Yang lebih penting lagi, saat menemukan tindak kekerasan, sekolah harusnya cepat tanggap dalam mengadakan penanganan. Menurut Pasal 10 Permendikbud di atas ada delapan tindakan yang harus dilakukan sekolah. Tindakan-tindakan tersebut antara lain;
1. Wajib memberikan pertolongan terhadap korban.
2. Wajib melaporkan kepada orang tua atau wali murid baik sebagai korban atau pelaku.
3. Wajib melakukan identifikasi fakta kejadian.
4. Menindaklanjuti kasus secara proporsional. Berkoordinasi dengan pihak/lembaga terkait dalam rangka penyelesaian.
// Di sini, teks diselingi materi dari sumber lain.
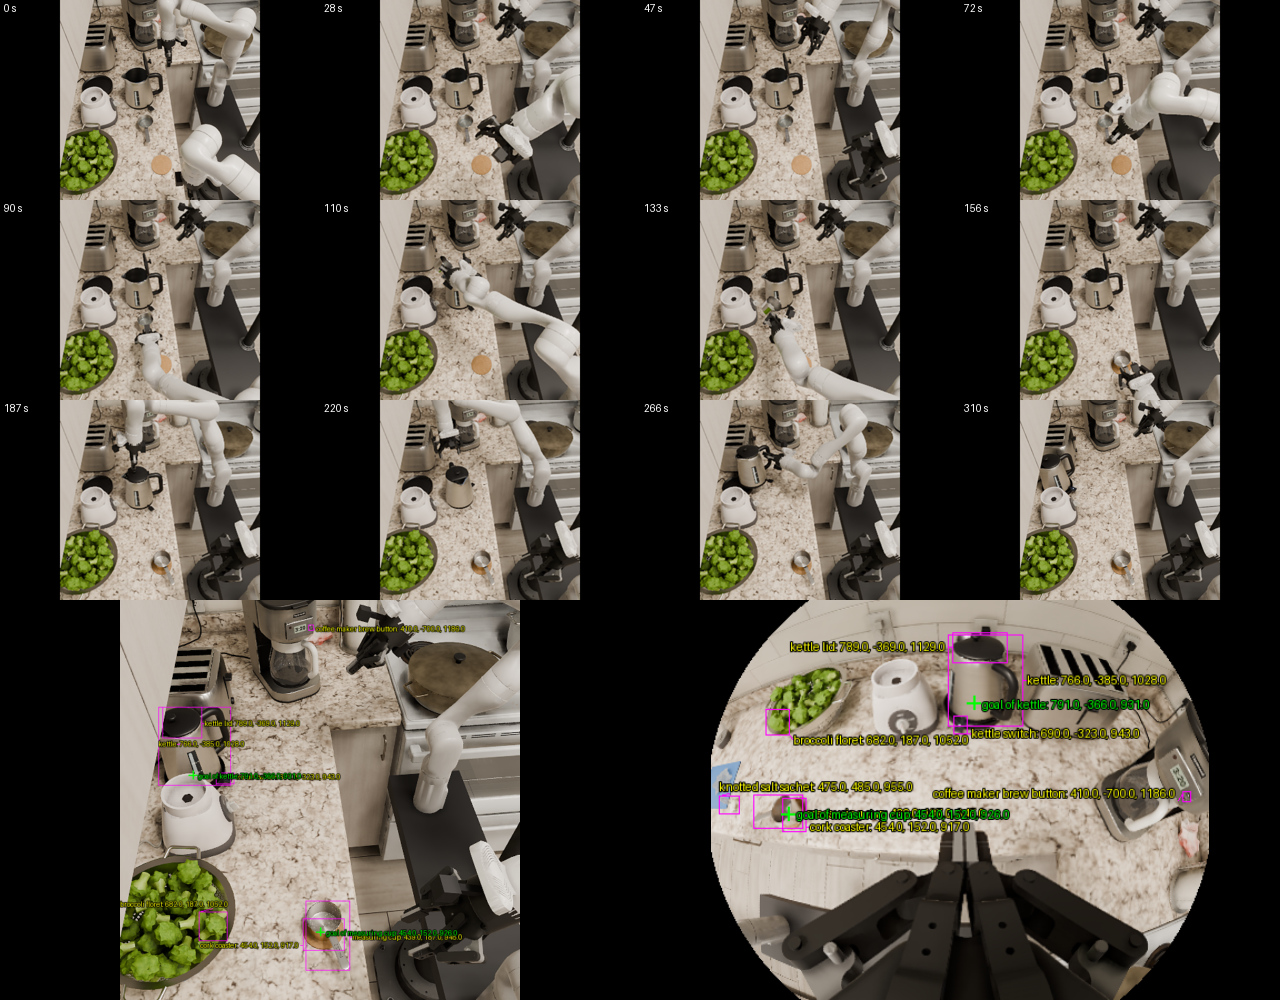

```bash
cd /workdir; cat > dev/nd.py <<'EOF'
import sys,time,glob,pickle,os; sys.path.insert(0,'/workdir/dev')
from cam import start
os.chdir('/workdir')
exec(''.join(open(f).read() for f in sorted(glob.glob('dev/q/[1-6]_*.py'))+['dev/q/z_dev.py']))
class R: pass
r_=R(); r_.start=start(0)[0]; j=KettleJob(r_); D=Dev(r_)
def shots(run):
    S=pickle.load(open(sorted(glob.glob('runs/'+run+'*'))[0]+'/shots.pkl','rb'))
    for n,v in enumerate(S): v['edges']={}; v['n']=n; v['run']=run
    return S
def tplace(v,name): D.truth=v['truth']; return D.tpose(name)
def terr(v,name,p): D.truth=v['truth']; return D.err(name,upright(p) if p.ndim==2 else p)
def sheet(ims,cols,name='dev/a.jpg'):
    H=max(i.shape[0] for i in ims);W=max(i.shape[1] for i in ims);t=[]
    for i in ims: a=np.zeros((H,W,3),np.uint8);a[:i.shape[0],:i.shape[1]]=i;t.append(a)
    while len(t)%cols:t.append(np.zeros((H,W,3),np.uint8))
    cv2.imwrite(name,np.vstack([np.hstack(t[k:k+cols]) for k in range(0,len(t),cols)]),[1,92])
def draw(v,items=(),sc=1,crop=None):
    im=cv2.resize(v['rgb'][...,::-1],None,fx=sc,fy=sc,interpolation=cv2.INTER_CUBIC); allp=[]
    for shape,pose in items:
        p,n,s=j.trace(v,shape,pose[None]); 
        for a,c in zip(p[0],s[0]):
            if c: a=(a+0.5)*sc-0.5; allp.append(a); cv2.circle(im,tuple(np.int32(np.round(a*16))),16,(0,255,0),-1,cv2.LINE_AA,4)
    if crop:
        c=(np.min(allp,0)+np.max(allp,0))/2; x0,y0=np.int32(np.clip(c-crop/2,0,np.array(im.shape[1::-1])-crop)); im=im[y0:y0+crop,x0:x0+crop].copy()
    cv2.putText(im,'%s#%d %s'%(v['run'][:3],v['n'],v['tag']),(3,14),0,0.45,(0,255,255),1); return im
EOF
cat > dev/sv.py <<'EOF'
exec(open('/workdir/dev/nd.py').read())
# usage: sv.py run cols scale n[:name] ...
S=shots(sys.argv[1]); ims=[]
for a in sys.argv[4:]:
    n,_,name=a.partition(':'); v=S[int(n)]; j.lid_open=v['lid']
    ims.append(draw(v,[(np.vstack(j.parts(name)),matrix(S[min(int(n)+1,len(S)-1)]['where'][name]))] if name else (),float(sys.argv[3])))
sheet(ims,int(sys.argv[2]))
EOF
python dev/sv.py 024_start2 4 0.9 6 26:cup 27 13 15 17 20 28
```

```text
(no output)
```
5. Wajib menjamin hak peserta didik untuk tetap mendapatkan pendidikan.
6. Wajib memfasilitasi peserta didik, baik sebagai korban maupun pelaku mendapatkan hak perlindungan hukum.
7. Wajib memberikan rehabilitasi dan/atau fasilitasi korban.
8. Wajib melaporkan kepada Dinas Pendidikan dan aparat penegak hukum setempat setempat apabila terjadi tindak kekerasan yang mengakibatkan luka fisik berat.
Masalah tindak kekerasan di lingkungan sekolah memang tidak pernah ada habisnya. Meskipun berbagai upaya pencegahan dilakukan masih saja terdengar kasus di media massa tentang tindak kekerasan di lembaga pendidikan formal ini.
Fakta-fakta tindak kekerasan harusnya juga tidak terjadi. Di Indonesia ada begitu banyak kebijakan yang mengharamkan berbagai bentuk tindak kekerasan. Harusnya itu menjadi rambu-rambu yang mencegah pelaku tindak kekerasan.
Demikianlah seharusnya standar penanggulangan tindak kekerasan di sekolah. Setiap penanggulangan tindakan harus didasarkan pada kesamaan hak dan yang paling penting sesuai prosedur dalam perundang-undangan.